Papa enfrentará a perseguição no Reino Unido


ROMA, domingo, 5 de setembro de 2010 (ZENIT.org) – Conforme se aproxima a data para a viagem de Bento XVI à Escócia e Inglaterra – a meados de setembro –, a hostilidade contra a religião é cada vez mais intensa.

Peter Tatchell, um conhecido crítico da Igreja Católica, escreveu um artigo de opinião, publicado no dia 13 de agosto pelo jornal The Independent. “A maioria dos católicos se opõe a muitos dos seus ensinamentos”, reivindicou, em relação ao Papa.

Em seu papel de porta-voz da campanha de protesto contra o Papa, Tatchell prosseguiu com uma longa lista de “roupa suja” de ensinamentos da Igreja, descritos por ele como duros e extremos.

Tatchell foi eleito também pela emissora de televisão Canal 4 para apresentar um programa de 60 minutos sobre o Papa, que será transmitido durante a visita papal, informou o jornal Telegraph em 4 de junho.

Não será o único especial televisivo crítico contra a Igreja Católica. A BBC está trabalhando em um documentário de 4 horas sobre os escândalos de abusos por parte do clero, segundo informou o jornal The Guardian no último dia 3 de agosto.

Junto à não surpreendente oposição à visita por parte da Ordem de Orange da Irlanda e do pregador protestante Ian Paisley, o governo britânico foi pego de surpresa em um vergonhoso exemplo de preconceito anticatólico.

O Foreign Office teve de apresentar um pedido oficial de desculpas depois de que se conheceu um documento governamental sobre a visita, divulgado no dia 25 de abril pelo Sunday Times.

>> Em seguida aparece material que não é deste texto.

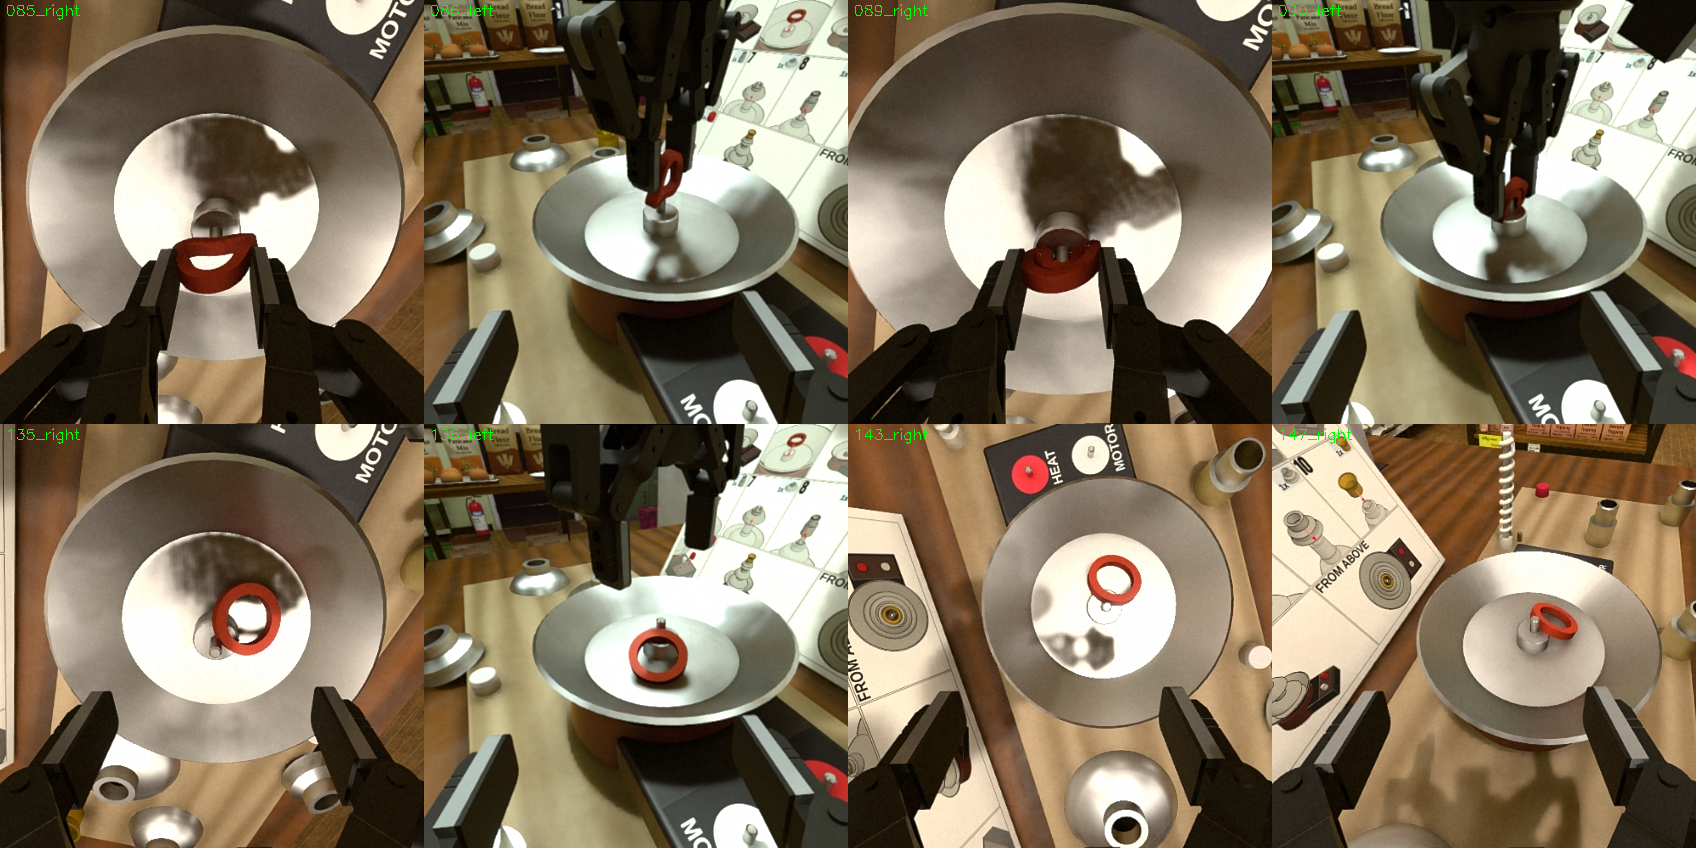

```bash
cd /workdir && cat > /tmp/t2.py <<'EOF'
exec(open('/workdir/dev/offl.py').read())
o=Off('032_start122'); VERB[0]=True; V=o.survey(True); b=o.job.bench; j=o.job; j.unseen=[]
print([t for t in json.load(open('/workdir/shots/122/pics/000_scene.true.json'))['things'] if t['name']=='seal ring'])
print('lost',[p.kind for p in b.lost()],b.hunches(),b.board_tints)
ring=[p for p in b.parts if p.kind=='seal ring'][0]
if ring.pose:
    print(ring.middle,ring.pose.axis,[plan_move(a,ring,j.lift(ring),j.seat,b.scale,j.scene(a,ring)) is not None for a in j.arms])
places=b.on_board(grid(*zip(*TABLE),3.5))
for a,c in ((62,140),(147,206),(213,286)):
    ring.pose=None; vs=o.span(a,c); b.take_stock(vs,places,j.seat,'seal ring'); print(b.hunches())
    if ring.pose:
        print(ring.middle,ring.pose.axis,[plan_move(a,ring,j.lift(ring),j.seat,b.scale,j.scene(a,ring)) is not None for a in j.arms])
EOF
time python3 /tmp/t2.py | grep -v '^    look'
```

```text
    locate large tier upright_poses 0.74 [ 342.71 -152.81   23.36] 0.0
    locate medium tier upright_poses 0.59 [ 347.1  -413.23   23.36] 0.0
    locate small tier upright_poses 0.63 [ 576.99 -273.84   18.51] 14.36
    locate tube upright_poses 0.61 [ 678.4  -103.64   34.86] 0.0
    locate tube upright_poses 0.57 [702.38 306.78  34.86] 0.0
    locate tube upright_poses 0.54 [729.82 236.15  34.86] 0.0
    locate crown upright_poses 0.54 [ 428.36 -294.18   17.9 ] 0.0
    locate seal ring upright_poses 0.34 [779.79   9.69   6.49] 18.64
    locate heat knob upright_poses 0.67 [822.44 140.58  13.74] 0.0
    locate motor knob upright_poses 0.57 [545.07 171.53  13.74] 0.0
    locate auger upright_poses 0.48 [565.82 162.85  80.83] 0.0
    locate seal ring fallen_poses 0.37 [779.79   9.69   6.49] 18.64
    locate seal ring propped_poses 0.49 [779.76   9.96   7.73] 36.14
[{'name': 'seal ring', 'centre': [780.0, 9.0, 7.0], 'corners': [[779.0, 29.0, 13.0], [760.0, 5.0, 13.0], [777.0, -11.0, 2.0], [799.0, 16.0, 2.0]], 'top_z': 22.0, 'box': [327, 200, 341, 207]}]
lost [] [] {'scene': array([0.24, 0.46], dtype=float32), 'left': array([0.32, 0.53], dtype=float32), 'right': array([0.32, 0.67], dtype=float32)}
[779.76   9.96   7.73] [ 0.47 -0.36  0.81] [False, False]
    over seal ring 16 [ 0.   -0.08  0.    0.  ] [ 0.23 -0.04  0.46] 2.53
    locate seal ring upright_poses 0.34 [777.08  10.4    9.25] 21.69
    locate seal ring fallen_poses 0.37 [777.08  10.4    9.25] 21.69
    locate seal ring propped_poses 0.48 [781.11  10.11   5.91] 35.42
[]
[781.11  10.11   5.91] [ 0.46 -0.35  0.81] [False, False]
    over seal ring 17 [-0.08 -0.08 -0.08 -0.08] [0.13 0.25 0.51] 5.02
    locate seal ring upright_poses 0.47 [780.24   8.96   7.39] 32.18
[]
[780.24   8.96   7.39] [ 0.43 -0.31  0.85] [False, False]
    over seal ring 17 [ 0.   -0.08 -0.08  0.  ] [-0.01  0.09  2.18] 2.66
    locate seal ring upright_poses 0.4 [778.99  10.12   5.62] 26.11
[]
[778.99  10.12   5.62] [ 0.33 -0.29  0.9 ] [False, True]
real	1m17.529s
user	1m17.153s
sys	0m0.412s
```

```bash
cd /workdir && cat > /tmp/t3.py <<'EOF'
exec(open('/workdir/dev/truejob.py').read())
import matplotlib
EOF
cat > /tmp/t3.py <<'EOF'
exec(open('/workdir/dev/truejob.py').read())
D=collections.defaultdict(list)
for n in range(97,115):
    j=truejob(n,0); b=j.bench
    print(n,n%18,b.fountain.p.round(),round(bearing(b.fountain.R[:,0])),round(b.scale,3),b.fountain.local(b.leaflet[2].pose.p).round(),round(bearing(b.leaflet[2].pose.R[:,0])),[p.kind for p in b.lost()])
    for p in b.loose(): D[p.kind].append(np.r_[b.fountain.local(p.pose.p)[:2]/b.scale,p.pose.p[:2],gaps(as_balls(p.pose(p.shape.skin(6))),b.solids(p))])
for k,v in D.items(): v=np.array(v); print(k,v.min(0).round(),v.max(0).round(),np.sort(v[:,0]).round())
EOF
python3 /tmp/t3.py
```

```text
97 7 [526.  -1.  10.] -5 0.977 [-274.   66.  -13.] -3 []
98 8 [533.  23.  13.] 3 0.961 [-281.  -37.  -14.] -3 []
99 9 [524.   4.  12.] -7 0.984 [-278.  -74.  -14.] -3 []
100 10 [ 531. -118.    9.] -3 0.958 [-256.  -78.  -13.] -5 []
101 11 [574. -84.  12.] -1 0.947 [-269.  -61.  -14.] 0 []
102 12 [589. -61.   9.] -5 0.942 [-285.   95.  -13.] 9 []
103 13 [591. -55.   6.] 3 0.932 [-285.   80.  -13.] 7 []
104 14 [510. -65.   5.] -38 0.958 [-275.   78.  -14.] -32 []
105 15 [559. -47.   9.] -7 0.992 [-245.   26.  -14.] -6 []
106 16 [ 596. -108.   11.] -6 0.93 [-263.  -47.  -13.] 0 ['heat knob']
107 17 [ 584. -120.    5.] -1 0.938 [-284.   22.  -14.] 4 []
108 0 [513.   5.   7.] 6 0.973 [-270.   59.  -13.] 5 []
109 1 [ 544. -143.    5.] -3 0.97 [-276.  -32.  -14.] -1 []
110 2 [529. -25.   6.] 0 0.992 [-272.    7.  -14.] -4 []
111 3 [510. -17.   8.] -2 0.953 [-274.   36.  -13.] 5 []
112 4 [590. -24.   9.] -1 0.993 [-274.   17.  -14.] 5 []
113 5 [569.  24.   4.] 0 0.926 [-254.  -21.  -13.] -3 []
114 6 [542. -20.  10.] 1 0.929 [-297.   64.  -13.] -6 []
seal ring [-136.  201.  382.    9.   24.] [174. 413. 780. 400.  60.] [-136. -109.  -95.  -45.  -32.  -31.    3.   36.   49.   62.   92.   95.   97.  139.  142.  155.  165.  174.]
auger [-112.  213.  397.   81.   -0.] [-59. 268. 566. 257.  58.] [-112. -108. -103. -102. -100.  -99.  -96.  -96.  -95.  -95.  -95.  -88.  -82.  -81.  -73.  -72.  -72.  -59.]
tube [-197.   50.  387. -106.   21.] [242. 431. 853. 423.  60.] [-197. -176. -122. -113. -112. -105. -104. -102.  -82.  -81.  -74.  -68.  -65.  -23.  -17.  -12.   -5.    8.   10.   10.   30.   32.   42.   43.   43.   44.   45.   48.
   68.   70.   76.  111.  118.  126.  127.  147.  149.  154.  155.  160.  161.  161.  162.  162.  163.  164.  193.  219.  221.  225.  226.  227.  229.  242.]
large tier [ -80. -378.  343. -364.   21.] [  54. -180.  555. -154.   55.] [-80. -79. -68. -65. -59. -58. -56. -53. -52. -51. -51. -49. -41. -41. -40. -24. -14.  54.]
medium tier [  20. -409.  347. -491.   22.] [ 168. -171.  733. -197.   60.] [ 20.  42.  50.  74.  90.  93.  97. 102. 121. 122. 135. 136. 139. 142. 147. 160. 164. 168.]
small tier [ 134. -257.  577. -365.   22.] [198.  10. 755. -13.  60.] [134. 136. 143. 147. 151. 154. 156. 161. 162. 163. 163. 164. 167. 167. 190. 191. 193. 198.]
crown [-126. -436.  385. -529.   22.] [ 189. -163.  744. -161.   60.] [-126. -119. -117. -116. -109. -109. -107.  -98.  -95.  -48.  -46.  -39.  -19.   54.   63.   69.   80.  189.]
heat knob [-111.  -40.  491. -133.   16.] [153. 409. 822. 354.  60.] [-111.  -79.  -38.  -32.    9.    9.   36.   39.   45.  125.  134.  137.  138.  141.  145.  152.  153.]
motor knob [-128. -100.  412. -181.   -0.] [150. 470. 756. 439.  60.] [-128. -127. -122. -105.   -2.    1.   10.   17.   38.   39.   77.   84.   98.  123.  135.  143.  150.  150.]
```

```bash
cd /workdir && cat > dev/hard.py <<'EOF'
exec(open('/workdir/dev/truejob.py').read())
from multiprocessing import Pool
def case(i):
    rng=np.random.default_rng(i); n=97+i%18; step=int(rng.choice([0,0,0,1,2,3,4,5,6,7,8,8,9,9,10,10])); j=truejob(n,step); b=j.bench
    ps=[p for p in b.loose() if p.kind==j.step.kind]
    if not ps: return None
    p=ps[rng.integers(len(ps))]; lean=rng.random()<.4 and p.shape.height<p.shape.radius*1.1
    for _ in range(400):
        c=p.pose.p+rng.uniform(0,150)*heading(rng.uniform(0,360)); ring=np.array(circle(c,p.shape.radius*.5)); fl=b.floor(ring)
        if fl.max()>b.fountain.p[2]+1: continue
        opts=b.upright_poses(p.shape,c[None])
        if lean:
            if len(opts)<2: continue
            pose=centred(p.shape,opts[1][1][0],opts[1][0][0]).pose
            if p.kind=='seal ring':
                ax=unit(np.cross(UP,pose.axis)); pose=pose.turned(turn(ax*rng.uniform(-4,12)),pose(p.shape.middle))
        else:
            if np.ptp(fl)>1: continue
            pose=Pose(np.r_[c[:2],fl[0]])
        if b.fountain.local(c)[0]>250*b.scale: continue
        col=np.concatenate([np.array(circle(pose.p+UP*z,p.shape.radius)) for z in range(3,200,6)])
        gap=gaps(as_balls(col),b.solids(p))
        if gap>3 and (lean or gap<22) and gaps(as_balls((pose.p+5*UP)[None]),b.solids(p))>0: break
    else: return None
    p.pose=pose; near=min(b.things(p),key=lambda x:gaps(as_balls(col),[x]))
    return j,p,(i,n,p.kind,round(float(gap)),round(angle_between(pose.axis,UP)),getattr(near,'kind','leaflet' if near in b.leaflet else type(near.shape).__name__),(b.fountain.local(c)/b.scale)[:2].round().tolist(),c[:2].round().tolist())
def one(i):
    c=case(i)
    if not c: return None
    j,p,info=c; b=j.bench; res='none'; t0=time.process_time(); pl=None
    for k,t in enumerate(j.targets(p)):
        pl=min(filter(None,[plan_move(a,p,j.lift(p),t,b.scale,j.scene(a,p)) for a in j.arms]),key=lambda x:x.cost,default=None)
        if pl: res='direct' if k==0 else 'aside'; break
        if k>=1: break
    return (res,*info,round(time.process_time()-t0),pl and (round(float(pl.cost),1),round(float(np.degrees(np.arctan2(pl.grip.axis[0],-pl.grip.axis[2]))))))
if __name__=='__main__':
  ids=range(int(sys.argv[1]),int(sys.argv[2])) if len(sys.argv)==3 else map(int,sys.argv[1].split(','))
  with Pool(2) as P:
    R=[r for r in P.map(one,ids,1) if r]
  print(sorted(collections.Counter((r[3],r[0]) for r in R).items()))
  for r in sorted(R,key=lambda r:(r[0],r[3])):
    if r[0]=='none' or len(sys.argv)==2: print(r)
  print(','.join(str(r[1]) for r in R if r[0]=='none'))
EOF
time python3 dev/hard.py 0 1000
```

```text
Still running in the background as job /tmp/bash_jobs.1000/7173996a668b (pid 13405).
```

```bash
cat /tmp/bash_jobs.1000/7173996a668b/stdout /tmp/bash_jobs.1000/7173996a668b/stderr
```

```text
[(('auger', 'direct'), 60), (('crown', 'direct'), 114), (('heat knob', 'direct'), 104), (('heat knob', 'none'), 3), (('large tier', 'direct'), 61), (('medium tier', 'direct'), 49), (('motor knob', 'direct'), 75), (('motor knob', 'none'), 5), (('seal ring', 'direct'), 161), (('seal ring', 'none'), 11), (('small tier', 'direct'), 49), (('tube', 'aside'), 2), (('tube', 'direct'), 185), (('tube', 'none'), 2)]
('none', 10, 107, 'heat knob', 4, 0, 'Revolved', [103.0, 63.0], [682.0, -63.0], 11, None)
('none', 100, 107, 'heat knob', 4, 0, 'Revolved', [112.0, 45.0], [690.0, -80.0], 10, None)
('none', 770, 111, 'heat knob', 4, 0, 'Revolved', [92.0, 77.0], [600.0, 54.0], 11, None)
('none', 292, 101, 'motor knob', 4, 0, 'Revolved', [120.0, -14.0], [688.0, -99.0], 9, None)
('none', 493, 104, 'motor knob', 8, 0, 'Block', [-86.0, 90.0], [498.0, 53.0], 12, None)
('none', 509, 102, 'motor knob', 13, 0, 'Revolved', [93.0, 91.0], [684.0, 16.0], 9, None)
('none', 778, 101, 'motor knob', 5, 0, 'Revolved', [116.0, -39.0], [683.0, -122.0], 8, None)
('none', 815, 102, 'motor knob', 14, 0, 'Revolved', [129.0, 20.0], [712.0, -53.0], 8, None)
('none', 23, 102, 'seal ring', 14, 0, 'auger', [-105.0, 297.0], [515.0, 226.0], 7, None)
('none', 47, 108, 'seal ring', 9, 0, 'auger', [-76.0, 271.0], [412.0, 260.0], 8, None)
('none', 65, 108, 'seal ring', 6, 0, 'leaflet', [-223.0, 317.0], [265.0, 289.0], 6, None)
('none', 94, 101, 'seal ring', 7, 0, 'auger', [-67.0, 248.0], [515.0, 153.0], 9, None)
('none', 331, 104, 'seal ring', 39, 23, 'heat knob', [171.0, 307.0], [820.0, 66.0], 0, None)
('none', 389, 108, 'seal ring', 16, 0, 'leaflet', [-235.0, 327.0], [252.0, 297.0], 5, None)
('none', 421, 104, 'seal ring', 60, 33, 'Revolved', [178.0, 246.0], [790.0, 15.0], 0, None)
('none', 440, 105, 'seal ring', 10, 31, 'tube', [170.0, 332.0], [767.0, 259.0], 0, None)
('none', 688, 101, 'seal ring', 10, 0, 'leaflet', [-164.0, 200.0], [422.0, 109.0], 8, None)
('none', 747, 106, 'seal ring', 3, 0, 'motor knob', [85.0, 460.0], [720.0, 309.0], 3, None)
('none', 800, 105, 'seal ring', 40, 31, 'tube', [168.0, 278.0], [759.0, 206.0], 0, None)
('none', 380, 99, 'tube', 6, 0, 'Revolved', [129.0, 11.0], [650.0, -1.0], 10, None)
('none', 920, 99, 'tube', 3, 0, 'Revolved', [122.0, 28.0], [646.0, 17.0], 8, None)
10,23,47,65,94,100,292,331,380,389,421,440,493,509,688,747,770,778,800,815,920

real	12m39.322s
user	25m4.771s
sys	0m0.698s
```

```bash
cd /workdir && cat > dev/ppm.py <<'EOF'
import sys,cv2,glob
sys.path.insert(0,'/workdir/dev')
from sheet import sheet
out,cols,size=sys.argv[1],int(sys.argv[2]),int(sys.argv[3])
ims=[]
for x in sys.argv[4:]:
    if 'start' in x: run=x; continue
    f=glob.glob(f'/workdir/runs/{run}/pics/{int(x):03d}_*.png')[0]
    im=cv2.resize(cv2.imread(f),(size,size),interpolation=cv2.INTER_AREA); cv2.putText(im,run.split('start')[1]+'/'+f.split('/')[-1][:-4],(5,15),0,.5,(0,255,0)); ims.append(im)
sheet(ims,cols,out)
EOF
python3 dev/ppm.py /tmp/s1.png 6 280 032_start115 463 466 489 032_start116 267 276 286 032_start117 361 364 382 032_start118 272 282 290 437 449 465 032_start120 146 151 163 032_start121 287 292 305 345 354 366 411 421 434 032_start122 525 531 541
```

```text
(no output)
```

Um documento que fazia parte de um pacote de instruções para os funcionários do governo e que sugeria que o Papa deveria despedir seus “poucos fiáveis bispos”, desculpar-se pela Invencível Armada e inaugurar uma clínica abortiva.

Nervos

Os ataques não ficaram sem resposta. Ainda que não sejam representantes oficiais da Igreja, criou-se um grupo de oradores católicos com o nome de Catholic Voices (Vozes Católicas). Sob a liderança de Jack Valero, diretor do Opus Dei no Reino Unido, a equipe de oradores está se disponibilizando para defender os ensinamentos da Igreja.

O apoio procede também de fontes leigas. O autodeclarado ateu Padraig Reidy criticou o caráter extremo da retórica anticatólica em um artigo publicado pelo jornal The Observer em 22 de agosto.

No dia 28 de julho, Kevin Rooney, também ateu, escrevendo para o site Spiked, descreveu os ataques à Igreja como “intolerantes, reprováveis e ignorantes”.

Rooney, que cresceu como republicano socialista em Belfast, disse que os críticos não só se opõem aos ensinamentos da Igreja, mas também querem impedir absolutamente que ela fale. Por outro lado, indicou, as acusações feitas contra a Igreja são consideradas imediatamente como verdadeiras, sem necessidade de provas.

“Assim como acontece com o direito à liberdade de expressão, parece que o direito a ser considerado inocente enquanto não se prove a culpabilidade não se estende à Igreja Católica”, observou.

Os problemas enfrentados pela Igreja estão longe de limitar-se à hostilidade verbal. Uma série de leis sobre crimes chamados “de ódio” e de “antidiscriminação” está criando contínuos desafios legais para os cristãos no Reino Unido.

De acordo com um folheto recentemente publicado sobre este tema por Jon Gower Davies, há mais de 35 leis do Parlamento, 52 decretos, 13 códigos de práticas, 3 códigos de orientação e 16 diretivas da Comissão Europeia que influenciam a questão da discriminação.

Em A New Inquisition: religious persecution in Britain today (Uma nova inquisição: a perseguição religiosa na Grã-Bretanha hoje, Ed. Civitas), esboça-se uma série de casos recentes, nos quais os cristãos sofreram por causa destas leis.

Adoção

O último exemplo disso foi a perda da agência Catholic Care, de Leeds, de uma apelação ao Supremo Tribunal sobre a questão de se podem continuar se negando a dar crianças em adoção a casais do mesmo sexo.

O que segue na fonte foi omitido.